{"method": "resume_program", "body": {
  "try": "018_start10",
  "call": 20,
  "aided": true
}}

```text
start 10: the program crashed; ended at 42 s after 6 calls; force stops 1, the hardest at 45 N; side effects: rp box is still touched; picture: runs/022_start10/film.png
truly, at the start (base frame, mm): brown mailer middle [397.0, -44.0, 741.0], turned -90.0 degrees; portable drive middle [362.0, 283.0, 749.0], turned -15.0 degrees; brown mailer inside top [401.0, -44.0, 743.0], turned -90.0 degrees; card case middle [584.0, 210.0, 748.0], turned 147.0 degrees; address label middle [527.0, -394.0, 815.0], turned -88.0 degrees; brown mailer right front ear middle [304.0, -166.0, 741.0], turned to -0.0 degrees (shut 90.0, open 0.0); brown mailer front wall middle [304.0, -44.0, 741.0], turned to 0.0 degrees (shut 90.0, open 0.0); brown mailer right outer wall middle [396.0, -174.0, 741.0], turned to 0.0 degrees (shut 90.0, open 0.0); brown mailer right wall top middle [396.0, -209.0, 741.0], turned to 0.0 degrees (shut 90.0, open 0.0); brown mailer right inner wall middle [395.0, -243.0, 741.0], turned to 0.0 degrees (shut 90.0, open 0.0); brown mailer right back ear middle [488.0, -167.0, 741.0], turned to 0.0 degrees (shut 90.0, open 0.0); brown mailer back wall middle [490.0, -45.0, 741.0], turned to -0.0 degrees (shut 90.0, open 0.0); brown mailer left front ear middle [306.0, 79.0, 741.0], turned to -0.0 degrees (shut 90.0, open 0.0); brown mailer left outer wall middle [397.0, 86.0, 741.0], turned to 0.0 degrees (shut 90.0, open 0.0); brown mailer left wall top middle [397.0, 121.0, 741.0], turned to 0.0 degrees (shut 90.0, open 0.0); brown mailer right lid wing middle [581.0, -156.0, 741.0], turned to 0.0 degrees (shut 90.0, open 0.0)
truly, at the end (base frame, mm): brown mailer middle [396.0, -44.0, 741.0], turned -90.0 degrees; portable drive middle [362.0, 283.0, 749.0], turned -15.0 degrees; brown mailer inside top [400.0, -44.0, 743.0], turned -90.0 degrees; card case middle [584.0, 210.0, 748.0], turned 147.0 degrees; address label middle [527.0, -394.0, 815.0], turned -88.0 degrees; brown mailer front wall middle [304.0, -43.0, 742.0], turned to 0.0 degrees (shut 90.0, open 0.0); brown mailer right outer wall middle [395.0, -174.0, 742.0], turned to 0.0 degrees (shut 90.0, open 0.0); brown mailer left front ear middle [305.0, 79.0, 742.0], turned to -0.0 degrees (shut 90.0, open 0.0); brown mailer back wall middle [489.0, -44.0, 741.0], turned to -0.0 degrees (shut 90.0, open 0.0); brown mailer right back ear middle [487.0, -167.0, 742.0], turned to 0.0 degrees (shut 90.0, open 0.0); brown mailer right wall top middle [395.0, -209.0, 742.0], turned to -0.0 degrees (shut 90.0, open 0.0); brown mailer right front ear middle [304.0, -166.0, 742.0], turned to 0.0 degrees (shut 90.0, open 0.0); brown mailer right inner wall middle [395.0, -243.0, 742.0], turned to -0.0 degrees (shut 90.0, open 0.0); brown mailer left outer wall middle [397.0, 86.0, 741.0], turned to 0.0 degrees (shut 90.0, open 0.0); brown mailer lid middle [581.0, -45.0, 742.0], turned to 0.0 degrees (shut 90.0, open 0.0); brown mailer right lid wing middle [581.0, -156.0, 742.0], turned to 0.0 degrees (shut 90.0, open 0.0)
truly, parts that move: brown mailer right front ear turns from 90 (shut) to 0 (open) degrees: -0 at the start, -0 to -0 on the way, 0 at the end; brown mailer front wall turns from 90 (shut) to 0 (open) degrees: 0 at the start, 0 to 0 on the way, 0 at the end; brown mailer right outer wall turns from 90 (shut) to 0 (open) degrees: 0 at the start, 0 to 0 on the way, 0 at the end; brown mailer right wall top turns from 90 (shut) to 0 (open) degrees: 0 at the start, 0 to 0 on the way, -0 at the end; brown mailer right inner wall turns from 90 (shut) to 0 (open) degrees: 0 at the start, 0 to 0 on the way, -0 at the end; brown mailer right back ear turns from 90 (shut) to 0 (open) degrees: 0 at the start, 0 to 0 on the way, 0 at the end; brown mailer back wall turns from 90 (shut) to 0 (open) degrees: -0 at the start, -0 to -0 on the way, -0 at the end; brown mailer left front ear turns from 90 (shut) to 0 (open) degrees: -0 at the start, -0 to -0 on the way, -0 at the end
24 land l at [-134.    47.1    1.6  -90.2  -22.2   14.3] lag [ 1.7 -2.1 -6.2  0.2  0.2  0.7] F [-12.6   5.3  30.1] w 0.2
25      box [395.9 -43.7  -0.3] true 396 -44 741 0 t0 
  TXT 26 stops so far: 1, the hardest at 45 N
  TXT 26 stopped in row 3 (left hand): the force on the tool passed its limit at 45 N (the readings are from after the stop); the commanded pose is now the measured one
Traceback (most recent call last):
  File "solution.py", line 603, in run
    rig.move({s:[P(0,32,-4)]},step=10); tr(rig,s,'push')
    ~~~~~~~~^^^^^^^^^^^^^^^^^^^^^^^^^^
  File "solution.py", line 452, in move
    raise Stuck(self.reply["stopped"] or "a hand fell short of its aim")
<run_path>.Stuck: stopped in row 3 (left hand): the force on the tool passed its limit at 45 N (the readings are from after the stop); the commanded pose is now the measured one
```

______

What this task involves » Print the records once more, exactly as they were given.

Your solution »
{"method": "resume_program", "body": {
  "try": "018_start10",
  "call": 20,
  "aided": true
}}

```text
start 10: the program crashed; ended at 42 s after 6 calls; force stops 1, the hardest at 45 N; side effects: rp box is still touched; picture: runs/022_start10/film.png
truly, at the start (base frame, mm): brown mailer middle [397.0, -44.0, 741.0], turned -90.0 degrees; portable drive middle [362.0, 283.0, 749.0], turned -15.0 degrees; brown mailer inside top [401.0, -44.0, 743.0], turned -90.0 degrees; card case middle [584.0, 210.0, 748.0], turned 147.0 degrees; address label middle [527.0, -394.0, 815.0], turned -88.0 degrees; brown mailer right front ear middle [304.0, -166.0, 741.0], turned to -0.0 degrees (shut 90.0, open 0.0); brown mailer front wall middle [304.0, -44.0, 741.0], turned to 0.0 degrees (shut 90.0, open 0.0); brown mailer right outer wall middle [396.0, -174.0, 741.0], turned to 0.0 degrees (shut 90.0, open 0.0); brown mailer right wall top middle [396.0, -209.0, 741.0], turned to 0.0 degrees (shut 90.0, open 0.0); brown mailer right inner wall middle [395.0, -243.0, 741.0], turned to 0.0 degrees (shut 90.0, open 0.0); brown mailer right back ear middle [488.0, -167.0, 741.0], turned to 0.0 degrees (shut 90.0, open 0.0); brown mailer back wall middle [490.0, -45.0, 741.0], turned to -0.0 degrees (shut 90.0, open 0.0); brown mailer left front ear middle [306.0, 79.0, 741.0], turned to -0.0 degrees (shut 90.0, open 0.0); brown mailer left outer wall middle [397.0, 86.0, 741.0], turned to 0.0 degrees (shut 90.0, open 0.0); brown mailer left wall top middle [397.0, 121.0, 741.0], turned to 0.0 degrees (shut 90.0, open 0.0); brown mailer right lid wing middle [581.0, -156.0, 741.0], turned to 0.0 degrees (shut 90.0, open 0.0)
truly, at the end (base frame, mm): brown mailer middle [396.0, -44.0, 741.0], turned -90.0 degrees; portable drive middle [362.0, 283.0, 749.0], turned -15.0 degrees; brown mailer inside top [400.0, -44.0, 743.0], turned -90.0 degrees; card case middle [584.0, 210.0, 748.0], turned 147.0 degrees; address label middle [527.0, -394.0, 815.0], turned -88.0 degrees; brown mailer front wall middle [304.0, -43.0, 742.0], turned to 0.0 degrees (shut 90.0, open 0.0); brown mailer right outer wall middle [395.0, -174.0, 742.0], turned to 0.0 degrees (shut 90.0, open 0.0); brown mailer left front ear middle [305.0, 79.0, 742.0], turned to -0.0 degrees (shut 90.0, open 0.0); brown mailer back wall middle [489.0, -44.0, 741.0], turned to -0.0 degrees (shut 90.0, open 0.0); brown mailer right back ear middle [487.0, -167.0, 742.0], turned to 0.0 degrees (shut 90.0, open 0.0); brown mailer right wall top middle [395.0, -209.0, 742.0], turned to -0.0 degrees (shut 90.0, open 0.0); brown mailer right front ear middle [304.0, -166.0, 742.0], turned to 0.0 degrees (shut 90.0, open 0.0); brown mailer right inner wall middle [395.0, -243.0, 742.0], turned to -0.0 degrees (shut 90.0, open 0.0); brown mailer left outer wall middle [397.0, 86.0, 741.0], turned to 0.0 degrees (shut 90.0, open 0.0); brown mailer lid middle [581.0, -45.0, 742.0], turned to 0.0 degrees (shut 90.0, open 0.0); brown mailer right lid wing middle [581.0, -156.0, 742.0], turned to 0.0 degrees (shut 90.0, open 0.0)
truly, parts that move: brown mailer right front ear turns from 90 (shut) to 0 (open) degrees: -0 at the start, -0 to -0 on the way, 0 at the end; brown mailer front wall turns from 90 (shut) to 0 (open) degrees: 0 at the start, 0 to 0 on the way, 0 at the end; brown mailer right outer wall turns from 90 (shut) to 0 (open) degrees: 0 at the start, 0 to 0 on the way, 0 at the end; brown mailer right wall top turns from 90 (shut) to 0 (open) degrees: 0 at the start, 0 to 0 on the way, -0 at the end; brown mailer right inner wall turns from 90 (shut) to 0 (open) degrees: 0 at the start, 0 to 0 on the way, -0 at the end; brown mailer right back ear turns from 90 (shut) to 0 (open) degrees: 0 at the start, 0 to 0 on the way, 0 at the end; brown mailer back wall turns from 90 (shut) to 0 (open) degrees: -0 at the start, -0 to -0 on the way, -0 at the end; brown mailer left front ear turns from 90 (shut) to 0 (open) degrees: -0 at the start, -0 to -0 on the way, -0 at the end
24 land l at [-134.    47.1    1.6  -90.2  -22.2   14.3] lag [ 1.7 -2.1 -6.2  0.2  0.2  0.7] F [-12.6   5.3  30.1] w 0.2
25      box [395.9 -43.7  -0.3] true 396 -44 741 0 t0 
  TXT 26 stops so far: 1, the hardest at 45 N
  TXT 26 stopped in row 3 (left hand): the force on the tool passed its limit at 45 N (the readings are from after the stop); the commanded pose is now the measured one
Traceback (most recent call last):
  File "solution.py", line 603, in run
    rig.move({s:[P(0,32,-4)]},step=10); tr(rig,s,'push')
    ~~~~~~~~^^^^^^^^^^^^^^^^^^^^^^^^^^
  File "solution.py", line 452, in move
    raise Stuck(self.reply["stopped"] or "a hand fell short of its aim")
<run_path>.Stuck: stopped in row 3 (left hand): the force on the tool passed its limit at 45 N (the readings are from after the stop); the commanded pose is now the measured one
```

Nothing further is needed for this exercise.